Tomorrow comes last to Canada’s West Coast, but the future of telco-vision may be dawning there first.
Vancouver has become a microcosm in the debate over whether telephone companies should be legally entitled to deliver video signals to the tv sets of the nation.
At issue is whether Pacific Place Communications of Vancouver, a company owned jointly by BC Telecom and developer Concord Pacific Developments and not in possession of a broadcasting licence, will be allowed to continue supplying tv service over fiber-optic cable to properties in the city. ppc is supplying ‘bulk’ service – that is, an identical package of tv and pay offerings – to tenants in the Wall Centre apartment tower and to condominiums in Concord’s condo development on the former Expo site.
Bulk service is okay under crtc rules when management of a condo or apartment building or hotel, for instance, uses a master antenna to receive tv signals off-air or via microwave or satellite transmission. The crtc’s master antenna exemptions do not yet extend to fiber-optic signal relays.
ppc’s use of fiber optics came to the commission’s attention as early as last January when Rogers Cablesystems asked the crtc to determine if ‘an unlicensed cable television distribution undertaking is being operated at Concord Pacific Place.’
The commission subsequently ordered Concord either to stop supplying the tv signals or conform to the crtc’s regulations, which would require that fiber-optic cable not be used to relay the signals. ppc has asked the commission to suspend its cease-or-comply order until it issues its ruling as to whether the master antenna exemptions should be amended to include fiber-optic cable.
While the dispute on the West Coast hinges on a technicality, it points up the need for the broadcast and telecommunications regulator to determine quickly if it will expose Canadian cablers to licensed competition from the country’s telcos.

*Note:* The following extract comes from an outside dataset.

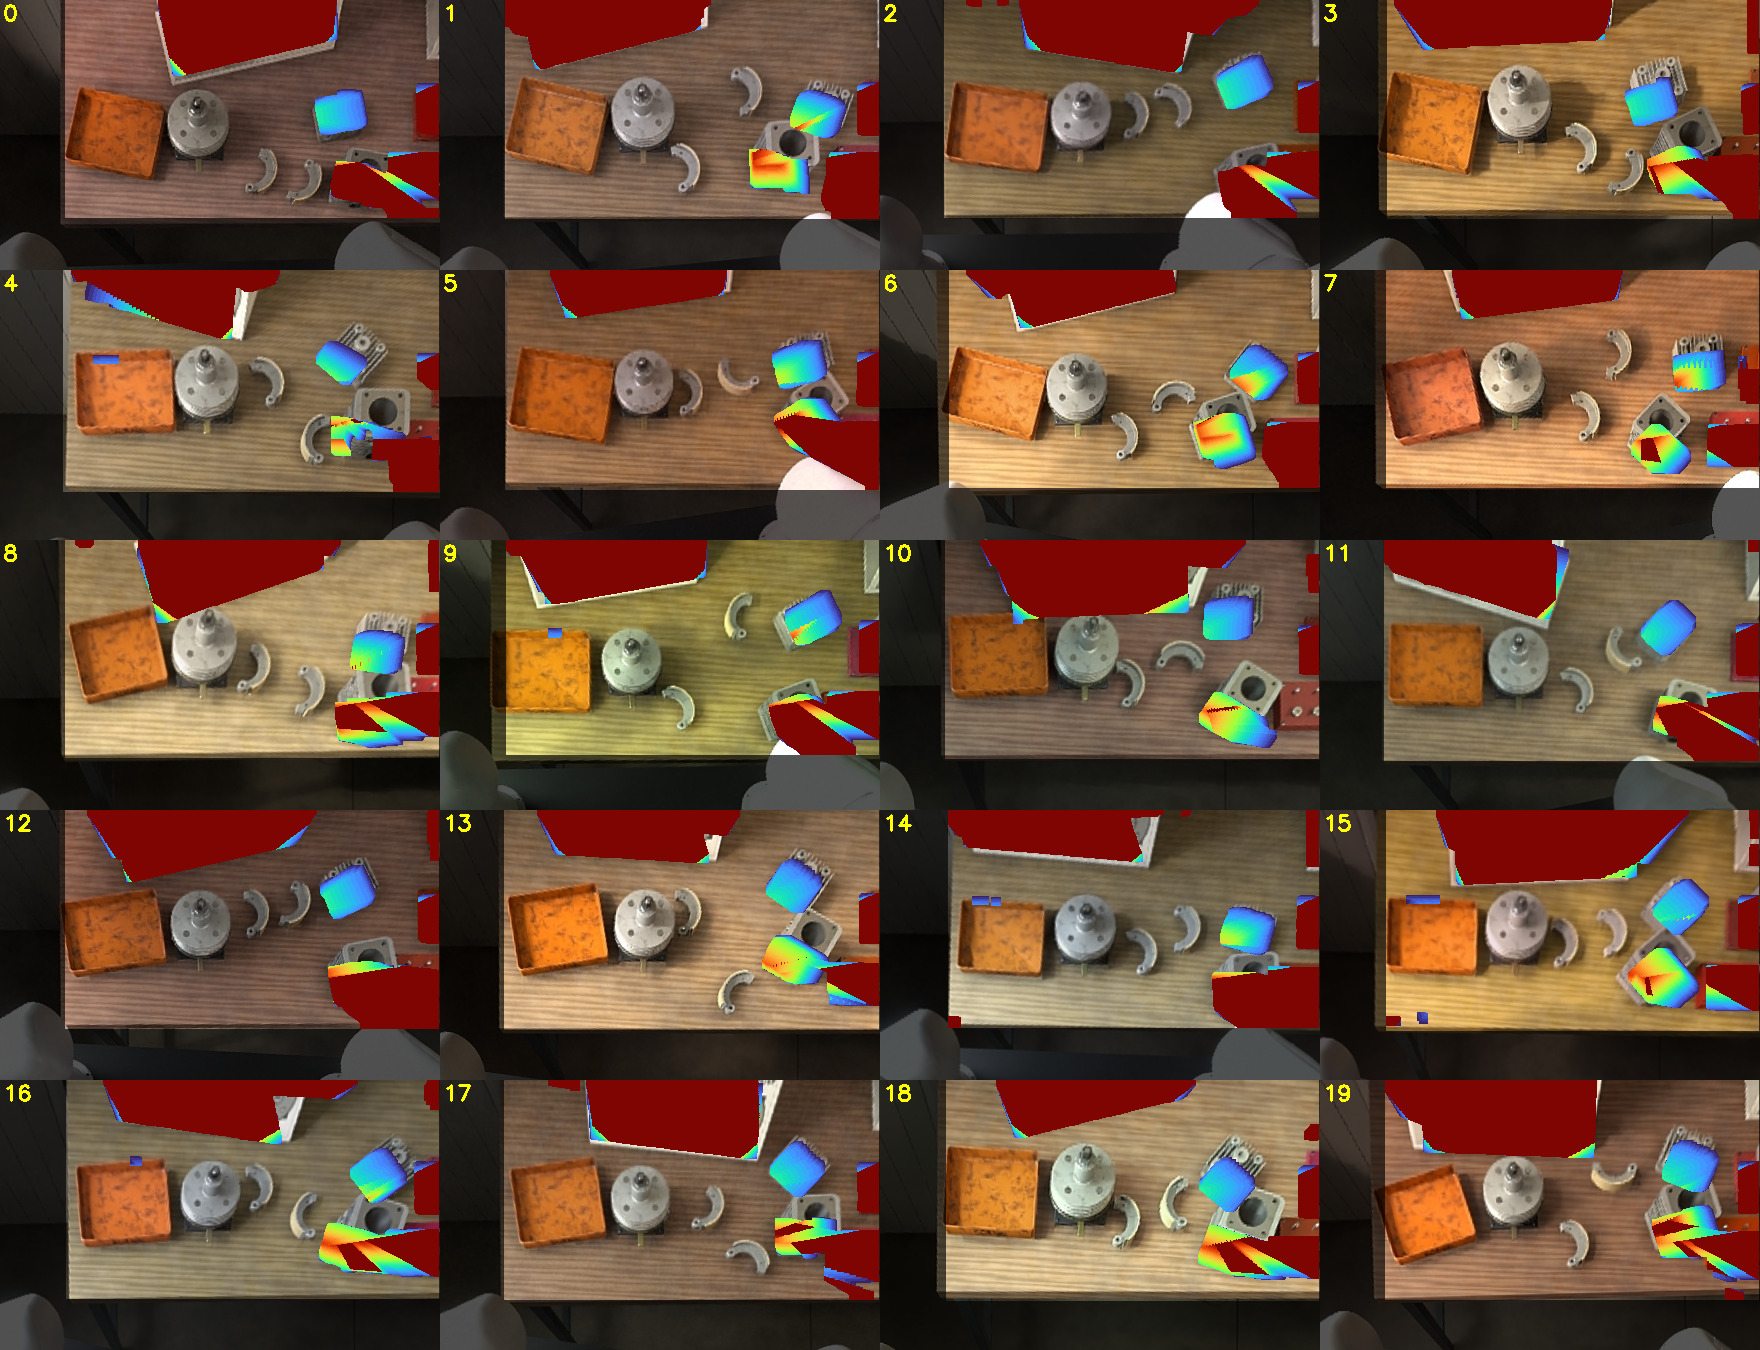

Judging from the activities of ppc in Vancouver and a recent announcement by New Brunswick Telephone – which includes plans for the phone company to provide broadband hookups to allow schools multimedia-on-demand – phone companies are betting on getting the go-ahead.
There are also indications that the crtc is considering granting the go-ahead, given its call for comment on a proposal to exempt video-on-demand trials, performed by cable companies or telcos, from licensing. (Interestingly, at almost the same time as the commission called for comment on the v-o-d trials, it called for comment on a proposal to allow unlicensed video game-on-demand trials, but this time by cable companies only.)
Cable companies such as Rogers have been governing their businesses according to crtc regulations until now, and are arguing that as long as these regulations exist, they should apply equally to telcos.
According to Vera Piccini, vice-president of community relations for Rogers Cablesystems on the West Coast, ppc is behaving like an unlicensed cable company. She adds that Rogers can offer equally low, or lower, prices for the same package of services ppc is providing because it’s cheaper to provide bulk service.
Rogers is trying to woo Concord condo owners with an offer of more channels than ppc provides, for the same $29.50 a month rate, a cost that equates to 60% less than regular subscribers would pay. Piccini maintains the quality is better with cable (newspaper reports have discussed audio and video quality problems in the ppc-supplied Concord units).
Jon Markoulis, ppc’s president, argues that the crtc should stop trying to protect cablers from telco competition. ‘Historically, it’s very difficult for governments to continue to stop the advance of technologyÉ.A few years ago, when the crtc wrote the exemptions (in the master antenna rules), fiber wasn’t being used to distribute tv signals.’ But it is now, he says, and the exemptions should reflect the advance in quality. He adds that if the crtc ‘says no to fiber,’ ppc will convert to microwave distribution to its master antennas.
David Ellis, a Toronto-based media consultant, argues vehemently that the crtc should never have issued its cease-or-comply order against ppc. ‘I would like the crtc to tell me why the hell it is in the public interest not to allow a (fiber) service offering a) higher quality, b) lower prices? To disallow this service, this really takes the cake for me. Proof positive that the commission really does not believe in competition, regardless of the noises it’s made over the past year. The (phrase in the) Broadcasting Act on technological neutrality is being ignored.’
Ellis, who currently counts some of the Stentor phone companies as clients, concedes that the cable fight to maintain monopolies ‘is not any more or less outrageous than the phone companies fighting to keep their monopolies.’ But, he says, he has been on the record (in his 1992 examination of the Canadian broadcasting environment, Split Screen) since long before he acquired phone company clients in arguing against cable monopolies and for rate rebalancing.
He argues that in situations like the ppc-Rogers battle in Vancouver, the crtc should tilt in favor of competition unless the companies involved ‘are selling Canadian content down the river or committing some other affront.’